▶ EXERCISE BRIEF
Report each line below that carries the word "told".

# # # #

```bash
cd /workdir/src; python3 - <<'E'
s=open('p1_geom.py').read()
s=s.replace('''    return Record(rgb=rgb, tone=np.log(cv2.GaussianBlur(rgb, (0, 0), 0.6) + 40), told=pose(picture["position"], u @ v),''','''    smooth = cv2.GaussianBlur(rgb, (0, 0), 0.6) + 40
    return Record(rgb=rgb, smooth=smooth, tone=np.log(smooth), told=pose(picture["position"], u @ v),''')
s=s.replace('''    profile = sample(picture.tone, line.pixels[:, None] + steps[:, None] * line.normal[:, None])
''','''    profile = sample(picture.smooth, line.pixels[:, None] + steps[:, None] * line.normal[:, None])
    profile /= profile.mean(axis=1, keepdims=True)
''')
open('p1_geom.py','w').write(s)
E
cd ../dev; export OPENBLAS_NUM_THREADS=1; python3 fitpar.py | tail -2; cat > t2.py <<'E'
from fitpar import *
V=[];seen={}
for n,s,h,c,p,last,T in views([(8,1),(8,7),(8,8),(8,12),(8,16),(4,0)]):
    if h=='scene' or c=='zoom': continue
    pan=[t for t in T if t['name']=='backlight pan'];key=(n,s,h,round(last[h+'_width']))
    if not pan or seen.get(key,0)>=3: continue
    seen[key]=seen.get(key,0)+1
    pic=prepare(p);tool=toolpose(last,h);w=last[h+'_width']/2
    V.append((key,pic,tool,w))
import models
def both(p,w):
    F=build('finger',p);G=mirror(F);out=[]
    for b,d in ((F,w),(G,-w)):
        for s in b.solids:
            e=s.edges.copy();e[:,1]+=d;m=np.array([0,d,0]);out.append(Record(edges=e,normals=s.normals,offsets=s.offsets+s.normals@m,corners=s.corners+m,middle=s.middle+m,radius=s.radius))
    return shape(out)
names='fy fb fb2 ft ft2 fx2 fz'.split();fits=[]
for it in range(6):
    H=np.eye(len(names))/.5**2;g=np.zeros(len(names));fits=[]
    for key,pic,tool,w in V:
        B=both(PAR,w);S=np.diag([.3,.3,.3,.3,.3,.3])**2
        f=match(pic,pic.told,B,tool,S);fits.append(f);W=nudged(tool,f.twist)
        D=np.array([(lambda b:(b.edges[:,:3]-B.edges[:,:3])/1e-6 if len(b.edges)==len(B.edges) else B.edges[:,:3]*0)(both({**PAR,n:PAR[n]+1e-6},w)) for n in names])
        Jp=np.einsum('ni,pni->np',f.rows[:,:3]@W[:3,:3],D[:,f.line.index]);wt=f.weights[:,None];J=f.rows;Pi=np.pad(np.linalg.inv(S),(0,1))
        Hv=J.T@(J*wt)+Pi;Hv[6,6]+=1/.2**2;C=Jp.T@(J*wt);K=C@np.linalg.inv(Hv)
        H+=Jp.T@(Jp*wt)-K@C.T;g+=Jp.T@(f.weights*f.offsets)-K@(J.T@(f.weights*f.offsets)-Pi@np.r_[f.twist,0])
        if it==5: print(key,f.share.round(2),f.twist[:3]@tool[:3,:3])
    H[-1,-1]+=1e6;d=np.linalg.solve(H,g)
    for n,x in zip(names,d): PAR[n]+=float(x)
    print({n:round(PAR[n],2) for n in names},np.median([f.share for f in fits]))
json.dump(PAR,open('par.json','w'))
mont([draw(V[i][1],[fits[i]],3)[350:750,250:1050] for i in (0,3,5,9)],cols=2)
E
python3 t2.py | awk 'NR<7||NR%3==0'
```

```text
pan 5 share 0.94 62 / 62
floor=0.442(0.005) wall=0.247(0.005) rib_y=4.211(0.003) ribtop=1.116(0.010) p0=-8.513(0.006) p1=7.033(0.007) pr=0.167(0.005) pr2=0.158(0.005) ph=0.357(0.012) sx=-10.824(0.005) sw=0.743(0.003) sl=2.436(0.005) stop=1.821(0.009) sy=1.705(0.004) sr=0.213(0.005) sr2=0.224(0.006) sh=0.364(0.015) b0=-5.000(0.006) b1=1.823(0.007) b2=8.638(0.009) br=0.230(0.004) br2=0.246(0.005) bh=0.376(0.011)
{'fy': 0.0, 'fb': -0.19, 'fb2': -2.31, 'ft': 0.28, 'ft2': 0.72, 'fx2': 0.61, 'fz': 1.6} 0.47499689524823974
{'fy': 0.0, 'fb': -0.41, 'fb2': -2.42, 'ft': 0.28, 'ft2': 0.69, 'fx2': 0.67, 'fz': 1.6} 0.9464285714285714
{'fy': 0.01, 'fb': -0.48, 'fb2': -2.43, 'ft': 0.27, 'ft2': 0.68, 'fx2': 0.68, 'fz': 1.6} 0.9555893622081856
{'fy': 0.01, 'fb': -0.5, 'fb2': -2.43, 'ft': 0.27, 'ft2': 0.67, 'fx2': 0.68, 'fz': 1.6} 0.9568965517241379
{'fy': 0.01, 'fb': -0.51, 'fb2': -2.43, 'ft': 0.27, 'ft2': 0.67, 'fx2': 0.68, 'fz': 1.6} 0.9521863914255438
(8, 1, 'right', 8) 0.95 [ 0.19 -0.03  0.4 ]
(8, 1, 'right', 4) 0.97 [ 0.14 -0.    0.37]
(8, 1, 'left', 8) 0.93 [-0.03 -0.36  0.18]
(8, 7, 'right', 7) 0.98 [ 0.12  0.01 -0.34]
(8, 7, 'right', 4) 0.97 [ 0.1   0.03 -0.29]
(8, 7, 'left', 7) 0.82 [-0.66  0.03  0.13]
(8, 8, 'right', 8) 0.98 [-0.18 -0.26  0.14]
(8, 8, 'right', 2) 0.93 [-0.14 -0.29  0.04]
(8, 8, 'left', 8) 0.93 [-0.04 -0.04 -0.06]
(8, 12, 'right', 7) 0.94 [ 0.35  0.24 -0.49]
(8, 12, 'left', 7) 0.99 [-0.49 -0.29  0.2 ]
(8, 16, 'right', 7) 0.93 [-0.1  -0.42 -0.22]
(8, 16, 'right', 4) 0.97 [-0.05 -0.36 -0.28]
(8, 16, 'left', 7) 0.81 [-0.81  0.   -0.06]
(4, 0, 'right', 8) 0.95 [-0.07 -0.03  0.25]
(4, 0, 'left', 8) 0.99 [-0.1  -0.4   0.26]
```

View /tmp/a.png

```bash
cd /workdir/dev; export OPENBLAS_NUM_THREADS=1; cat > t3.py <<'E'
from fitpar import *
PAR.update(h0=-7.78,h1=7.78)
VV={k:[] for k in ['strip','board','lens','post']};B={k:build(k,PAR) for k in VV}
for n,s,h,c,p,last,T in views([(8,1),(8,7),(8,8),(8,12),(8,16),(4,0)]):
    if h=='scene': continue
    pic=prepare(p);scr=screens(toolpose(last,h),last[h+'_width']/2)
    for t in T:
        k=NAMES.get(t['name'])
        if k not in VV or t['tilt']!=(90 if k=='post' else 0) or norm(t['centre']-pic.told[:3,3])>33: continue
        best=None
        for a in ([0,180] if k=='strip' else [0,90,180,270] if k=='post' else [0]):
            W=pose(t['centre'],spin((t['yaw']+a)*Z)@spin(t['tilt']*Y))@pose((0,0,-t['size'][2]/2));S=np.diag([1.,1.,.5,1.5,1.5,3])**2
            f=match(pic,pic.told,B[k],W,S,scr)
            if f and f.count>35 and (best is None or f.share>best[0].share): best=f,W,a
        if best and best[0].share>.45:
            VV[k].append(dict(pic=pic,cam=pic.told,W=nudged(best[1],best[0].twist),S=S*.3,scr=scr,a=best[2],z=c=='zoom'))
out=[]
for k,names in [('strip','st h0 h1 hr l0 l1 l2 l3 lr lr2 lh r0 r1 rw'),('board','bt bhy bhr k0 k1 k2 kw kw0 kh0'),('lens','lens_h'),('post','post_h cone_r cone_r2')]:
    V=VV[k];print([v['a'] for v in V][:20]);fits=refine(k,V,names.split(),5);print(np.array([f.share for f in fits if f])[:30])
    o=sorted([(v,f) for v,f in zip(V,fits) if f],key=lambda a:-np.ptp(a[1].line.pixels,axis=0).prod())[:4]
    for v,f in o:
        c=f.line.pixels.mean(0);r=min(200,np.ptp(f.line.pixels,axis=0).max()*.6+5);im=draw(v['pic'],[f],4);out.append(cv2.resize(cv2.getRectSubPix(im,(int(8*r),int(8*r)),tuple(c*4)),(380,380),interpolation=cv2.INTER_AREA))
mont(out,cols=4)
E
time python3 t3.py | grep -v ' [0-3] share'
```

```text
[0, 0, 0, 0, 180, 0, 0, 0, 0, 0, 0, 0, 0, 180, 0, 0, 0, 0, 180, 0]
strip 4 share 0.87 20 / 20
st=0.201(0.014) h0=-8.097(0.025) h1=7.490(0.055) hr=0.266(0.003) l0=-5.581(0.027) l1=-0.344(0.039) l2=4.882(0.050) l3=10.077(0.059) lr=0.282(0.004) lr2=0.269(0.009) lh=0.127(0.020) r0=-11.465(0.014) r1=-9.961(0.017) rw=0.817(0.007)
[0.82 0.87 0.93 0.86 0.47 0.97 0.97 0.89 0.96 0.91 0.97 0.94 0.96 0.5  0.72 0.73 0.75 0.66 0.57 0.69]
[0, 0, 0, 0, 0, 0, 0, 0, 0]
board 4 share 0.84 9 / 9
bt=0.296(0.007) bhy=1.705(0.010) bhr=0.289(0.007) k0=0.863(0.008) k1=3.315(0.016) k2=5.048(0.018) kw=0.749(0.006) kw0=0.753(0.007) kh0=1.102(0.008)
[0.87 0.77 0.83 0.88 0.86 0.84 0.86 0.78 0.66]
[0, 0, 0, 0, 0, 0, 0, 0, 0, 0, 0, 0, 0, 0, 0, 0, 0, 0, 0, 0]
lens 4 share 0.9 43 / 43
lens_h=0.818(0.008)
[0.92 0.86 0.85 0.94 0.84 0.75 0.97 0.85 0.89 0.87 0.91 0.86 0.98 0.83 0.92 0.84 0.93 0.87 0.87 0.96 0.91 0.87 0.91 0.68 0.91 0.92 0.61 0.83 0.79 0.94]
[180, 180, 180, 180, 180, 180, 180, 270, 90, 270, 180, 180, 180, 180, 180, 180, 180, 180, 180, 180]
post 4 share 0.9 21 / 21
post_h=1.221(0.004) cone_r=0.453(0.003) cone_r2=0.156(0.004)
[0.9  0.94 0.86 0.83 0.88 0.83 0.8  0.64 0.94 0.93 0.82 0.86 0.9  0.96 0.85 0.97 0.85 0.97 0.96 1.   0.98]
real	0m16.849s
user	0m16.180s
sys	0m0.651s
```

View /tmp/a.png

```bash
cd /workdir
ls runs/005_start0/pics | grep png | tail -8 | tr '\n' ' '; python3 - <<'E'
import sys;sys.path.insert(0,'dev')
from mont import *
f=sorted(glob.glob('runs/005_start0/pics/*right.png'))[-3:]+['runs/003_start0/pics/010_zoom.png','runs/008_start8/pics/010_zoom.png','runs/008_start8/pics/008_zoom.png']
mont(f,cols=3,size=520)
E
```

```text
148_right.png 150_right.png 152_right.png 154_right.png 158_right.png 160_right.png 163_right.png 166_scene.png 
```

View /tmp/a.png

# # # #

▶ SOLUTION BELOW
s=s.replace('''    return Record(rgb=rgb, tone=np.log(cv2.GaussianBlur(rgb, (0, 0), 0.6) + 40), told=pose(picture["position"], u @ v),''','''    smooth = cv2.GaussianBlur(rgb, (0, 0), 0.6) + 40
    return Record(rgb=rgb, smooth=smooth, tone=np.log(smooth), told=pose(picture["position"], u @ v),''')
        f=match(pic,pic.told,B,tool,S);fits.append(f);W=nudged(tool,f.twist)
        if k not in VV or t['tilt']!=(90 if k=='post' else 0) or norm(t['centre']-pic.told[:3,3])>33: continue
            f=match(pic,pic.told,B[k],W,S,scr)
            VV[k].append(dict(pic=pic,cam=pic.told,W=nudged(best[1],best[0].twist),S=S*.3,scr=scr,a=best[2],z=c=='zoom'))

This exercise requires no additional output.